Часы, стоявшие на камине, пробили десять.

Орленев и не подозревал, что он около уже трех часов сидит здесь.

— Странно, — проговорил он, взглядывая на часы, — зачем на них изображена Фемида с ее весами?

— Весами? — повторила Маргарита. — Вы не знаете, что значат эти весы? Гирли говорит, что победить пройденные препятствия — только половина еще задачи человека; чтобы решить ее вполне, нужно установить равновесие сил.

— Каких сил?

— Своих. Это и означают весы. Будущее колеблется, как они, между злом и добром. Нужно сообразоваться с сущностью правды и суда вечного и стараться не иметь дела с судом человеческим.
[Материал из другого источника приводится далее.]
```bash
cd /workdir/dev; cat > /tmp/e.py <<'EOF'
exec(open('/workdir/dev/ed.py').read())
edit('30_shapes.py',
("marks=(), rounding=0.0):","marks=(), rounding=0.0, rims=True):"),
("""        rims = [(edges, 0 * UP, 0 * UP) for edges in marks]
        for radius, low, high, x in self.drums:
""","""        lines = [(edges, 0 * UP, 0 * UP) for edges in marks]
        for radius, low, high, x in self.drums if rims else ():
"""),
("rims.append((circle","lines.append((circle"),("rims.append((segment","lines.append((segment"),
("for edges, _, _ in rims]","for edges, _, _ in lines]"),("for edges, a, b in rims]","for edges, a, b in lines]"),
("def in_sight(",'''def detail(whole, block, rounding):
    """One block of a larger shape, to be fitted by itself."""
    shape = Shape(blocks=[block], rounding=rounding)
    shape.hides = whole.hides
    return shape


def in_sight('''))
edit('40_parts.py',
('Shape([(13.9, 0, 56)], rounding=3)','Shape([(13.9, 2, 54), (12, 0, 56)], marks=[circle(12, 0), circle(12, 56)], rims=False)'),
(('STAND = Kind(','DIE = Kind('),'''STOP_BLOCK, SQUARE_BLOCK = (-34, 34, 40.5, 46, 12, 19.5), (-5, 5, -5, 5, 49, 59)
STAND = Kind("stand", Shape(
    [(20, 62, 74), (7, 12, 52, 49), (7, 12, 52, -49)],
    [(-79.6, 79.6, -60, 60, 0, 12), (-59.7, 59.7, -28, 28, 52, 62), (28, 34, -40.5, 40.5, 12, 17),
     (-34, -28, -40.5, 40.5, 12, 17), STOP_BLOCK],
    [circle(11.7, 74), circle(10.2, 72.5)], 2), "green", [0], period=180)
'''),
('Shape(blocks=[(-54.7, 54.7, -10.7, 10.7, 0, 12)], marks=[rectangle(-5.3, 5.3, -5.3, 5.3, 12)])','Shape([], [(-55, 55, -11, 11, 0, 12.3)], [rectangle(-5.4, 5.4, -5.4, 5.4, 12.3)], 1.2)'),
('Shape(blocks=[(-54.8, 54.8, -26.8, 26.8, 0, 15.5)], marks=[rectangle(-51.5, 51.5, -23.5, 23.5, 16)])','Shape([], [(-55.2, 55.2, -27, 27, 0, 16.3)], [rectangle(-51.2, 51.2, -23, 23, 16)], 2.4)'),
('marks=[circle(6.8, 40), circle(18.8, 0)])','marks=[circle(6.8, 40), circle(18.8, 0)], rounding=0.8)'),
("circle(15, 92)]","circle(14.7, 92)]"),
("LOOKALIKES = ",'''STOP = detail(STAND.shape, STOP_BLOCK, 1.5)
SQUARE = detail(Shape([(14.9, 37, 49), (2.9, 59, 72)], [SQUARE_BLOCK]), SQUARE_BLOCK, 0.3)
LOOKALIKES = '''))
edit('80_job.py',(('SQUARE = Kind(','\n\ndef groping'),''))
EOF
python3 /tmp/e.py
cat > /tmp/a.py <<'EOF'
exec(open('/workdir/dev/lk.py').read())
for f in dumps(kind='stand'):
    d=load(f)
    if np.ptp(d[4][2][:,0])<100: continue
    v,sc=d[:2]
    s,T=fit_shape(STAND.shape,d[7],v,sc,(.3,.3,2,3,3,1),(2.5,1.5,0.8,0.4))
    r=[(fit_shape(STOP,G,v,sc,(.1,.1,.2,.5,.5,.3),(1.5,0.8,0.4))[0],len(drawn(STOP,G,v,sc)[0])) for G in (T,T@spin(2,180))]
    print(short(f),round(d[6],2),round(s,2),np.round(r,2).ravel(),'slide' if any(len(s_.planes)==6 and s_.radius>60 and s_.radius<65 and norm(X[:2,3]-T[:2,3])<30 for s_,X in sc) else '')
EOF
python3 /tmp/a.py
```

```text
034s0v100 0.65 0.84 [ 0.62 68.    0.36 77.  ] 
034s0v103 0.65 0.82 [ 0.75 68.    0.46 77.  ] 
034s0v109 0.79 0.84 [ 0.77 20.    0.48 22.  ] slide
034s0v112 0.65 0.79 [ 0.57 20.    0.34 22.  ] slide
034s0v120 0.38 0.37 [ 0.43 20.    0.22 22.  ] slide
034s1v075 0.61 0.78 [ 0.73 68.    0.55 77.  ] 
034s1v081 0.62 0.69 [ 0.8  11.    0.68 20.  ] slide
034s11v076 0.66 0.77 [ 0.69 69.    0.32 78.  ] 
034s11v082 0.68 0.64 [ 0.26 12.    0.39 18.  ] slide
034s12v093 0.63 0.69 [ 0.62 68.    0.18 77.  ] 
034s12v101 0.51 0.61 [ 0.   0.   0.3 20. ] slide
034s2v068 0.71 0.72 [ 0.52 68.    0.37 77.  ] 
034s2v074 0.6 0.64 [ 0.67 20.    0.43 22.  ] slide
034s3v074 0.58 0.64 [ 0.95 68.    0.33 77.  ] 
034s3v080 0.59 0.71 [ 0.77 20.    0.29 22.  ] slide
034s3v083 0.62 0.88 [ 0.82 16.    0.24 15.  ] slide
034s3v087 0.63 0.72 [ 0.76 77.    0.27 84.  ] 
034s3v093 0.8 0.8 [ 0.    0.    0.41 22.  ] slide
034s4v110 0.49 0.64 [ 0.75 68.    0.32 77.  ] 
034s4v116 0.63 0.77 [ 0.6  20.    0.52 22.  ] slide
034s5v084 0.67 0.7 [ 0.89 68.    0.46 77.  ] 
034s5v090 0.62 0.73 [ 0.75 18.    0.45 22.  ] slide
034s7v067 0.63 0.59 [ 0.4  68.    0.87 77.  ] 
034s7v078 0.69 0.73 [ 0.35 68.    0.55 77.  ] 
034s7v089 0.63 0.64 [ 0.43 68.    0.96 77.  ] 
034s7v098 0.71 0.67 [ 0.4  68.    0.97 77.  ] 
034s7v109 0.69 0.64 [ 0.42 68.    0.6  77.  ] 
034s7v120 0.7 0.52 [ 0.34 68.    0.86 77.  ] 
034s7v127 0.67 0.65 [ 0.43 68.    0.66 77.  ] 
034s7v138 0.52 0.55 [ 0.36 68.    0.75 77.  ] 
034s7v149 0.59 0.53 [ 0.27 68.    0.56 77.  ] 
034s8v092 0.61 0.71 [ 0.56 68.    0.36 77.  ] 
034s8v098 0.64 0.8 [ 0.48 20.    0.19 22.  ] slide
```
При этих словах Орленев боялся, что разговор снова коснется ее больного места — преступления ее отца, от воспоминания о котором он постарался уже отклонить ее, и он хотел новым вопросом свести речь на что-нибудь другое, но Маргарита не дала говорить ему…

— Вот я вам рассказала о моем отце, — начала она, как бы угадав его мысли, — он был обвинен и подвергнут ужасу казни. Но он до самой последней минуты отрицал свою виновность… И знаете, несмотря на все говорящие против него улики, я не верю, чтобы убил он… Я не знаю, как это могло произойти, но только не верю…

Орленев понимал, что только это и оставалось ей. По тому, что она рассказала, трудно было сомневаться в том, что доктор Дюваль действительно убил свою служанку. И нельзя даже было найти хоть какой-нибудь зацепки, чтобы утешить ее. И он вынужден был молчать, не зная, чем подтвердить ей ее весьма впрочем понятную для дочери веру в невиновность ее отца.

4

Они сидели и разговаривали, как вдруг раздался резкий стук молотка во входную дверь. Они невольно переглянулись. Маргарита прислушалась. Горничная ее вбежала растерянная и, всплеснув руками, проговорила в дверях:

— Там полиция… Они входят к нам…

В это время из-за ее спины показался уже военный мундир, и молодой офицер, не ожидая доклада и позволения войти, вошел в комнату, снимая шляпу в дверях.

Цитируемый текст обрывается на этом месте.